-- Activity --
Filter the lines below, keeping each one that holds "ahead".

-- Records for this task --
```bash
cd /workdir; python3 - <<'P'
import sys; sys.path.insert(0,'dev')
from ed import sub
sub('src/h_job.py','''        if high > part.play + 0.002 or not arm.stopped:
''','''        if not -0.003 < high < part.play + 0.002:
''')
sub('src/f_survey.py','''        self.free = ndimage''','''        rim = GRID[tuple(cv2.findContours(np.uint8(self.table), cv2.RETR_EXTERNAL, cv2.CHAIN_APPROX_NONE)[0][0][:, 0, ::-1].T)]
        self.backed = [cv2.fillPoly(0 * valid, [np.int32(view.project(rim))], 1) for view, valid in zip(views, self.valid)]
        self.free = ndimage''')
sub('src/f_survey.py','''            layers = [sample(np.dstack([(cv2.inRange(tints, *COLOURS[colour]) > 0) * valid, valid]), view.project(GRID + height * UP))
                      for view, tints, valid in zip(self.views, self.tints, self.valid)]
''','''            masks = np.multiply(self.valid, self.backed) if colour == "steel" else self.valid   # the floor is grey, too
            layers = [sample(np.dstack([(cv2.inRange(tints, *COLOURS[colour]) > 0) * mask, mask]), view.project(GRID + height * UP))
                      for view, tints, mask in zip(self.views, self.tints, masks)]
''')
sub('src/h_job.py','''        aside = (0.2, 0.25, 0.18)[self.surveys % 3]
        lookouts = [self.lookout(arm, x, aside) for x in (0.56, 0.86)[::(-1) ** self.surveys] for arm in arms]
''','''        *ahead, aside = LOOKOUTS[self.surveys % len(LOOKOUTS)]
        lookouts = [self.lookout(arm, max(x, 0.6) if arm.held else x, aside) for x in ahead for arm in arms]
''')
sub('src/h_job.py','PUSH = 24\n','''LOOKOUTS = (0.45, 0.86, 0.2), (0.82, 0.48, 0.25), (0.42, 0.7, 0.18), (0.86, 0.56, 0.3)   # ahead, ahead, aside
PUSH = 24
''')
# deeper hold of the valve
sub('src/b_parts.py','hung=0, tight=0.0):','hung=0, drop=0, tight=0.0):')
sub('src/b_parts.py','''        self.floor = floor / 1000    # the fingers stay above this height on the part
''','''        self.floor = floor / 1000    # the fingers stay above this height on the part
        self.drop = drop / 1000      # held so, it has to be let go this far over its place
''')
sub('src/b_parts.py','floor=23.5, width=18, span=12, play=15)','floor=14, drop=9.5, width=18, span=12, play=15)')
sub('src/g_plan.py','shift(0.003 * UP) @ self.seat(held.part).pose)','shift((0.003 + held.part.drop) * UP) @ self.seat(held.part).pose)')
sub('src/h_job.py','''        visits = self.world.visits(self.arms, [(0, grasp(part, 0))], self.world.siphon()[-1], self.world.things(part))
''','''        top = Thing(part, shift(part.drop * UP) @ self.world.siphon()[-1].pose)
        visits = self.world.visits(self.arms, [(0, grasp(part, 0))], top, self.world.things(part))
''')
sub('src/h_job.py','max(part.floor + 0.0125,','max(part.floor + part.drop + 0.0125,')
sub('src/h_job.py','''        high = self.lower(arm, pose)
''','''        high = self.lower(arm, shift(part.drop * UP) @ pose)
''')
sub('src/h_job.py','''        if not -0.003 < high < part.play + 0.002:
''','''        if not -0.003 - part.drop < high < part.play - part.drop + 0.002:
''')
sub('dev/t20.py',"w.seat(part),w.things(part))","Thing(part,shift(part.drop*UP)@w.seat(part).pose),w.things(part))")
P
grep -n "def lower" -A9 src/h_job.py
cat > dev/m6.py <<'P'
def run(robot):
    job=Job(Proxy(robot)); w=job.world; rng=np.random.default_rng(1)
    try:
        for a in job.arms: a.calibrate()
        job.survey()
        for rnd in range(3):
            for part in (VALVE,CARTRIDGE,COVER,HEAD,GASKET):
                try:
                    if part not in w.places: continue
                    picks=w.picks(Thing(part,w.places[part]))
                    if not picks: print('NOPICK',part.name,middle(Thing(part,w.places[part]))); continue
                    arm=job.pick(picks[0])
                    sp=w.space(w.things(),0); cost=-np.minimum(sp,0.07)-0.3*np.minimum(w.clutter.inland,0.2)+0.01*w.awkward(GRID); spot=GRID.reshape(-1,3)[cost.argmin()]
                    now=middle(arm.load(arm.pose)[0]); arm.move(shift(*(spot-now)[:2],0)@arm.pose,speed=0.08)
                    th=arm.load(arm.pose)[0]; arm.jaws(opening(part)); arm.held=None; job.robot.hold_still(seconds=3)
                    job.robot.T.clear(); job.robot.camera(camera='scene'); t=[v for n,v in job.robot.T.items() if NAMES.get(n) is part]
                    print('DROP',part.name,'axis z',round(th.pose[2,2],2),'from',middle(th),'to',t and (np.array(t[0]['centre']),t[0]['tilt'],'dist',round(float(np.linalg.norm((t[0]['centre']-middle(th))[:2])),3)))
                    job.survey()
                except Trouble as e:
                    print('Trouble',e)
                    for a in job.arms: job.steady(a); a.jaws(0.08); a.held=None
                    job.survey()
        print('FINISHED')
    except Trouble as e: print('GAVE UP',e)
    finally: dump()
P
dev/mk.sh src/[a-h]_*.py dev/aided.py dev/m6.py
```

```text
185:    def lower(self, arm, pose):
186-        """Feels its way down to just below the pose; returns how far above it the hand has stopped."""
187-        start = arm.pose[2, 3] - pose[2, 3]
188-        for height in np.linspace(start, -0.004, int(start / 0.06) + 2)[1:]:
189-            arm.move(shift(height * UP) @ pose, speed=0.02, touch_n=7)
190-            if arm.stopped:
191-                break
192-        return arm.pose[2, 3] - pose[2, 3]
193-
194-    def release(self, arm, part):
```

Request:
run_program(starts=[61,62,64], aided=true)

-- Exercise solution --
''','''        *ahead, aside = LOOKOUTS[self.surveys % len(LOOKOUTS)]
        lookouts = [self.lookout(arm, max(x, 0.6) if arm.held else x, aside) for x in ahead for arm in arms]
sub('src/h_job.py','PUSH = 24\n','''LOOKOUTS = (0.45, 0.86, 0.2), (0.82, 0.48, 0.25), (0.42, 0.7, 0.18), (0.86, 0.56, 0.3)   # ahead, ahead, aside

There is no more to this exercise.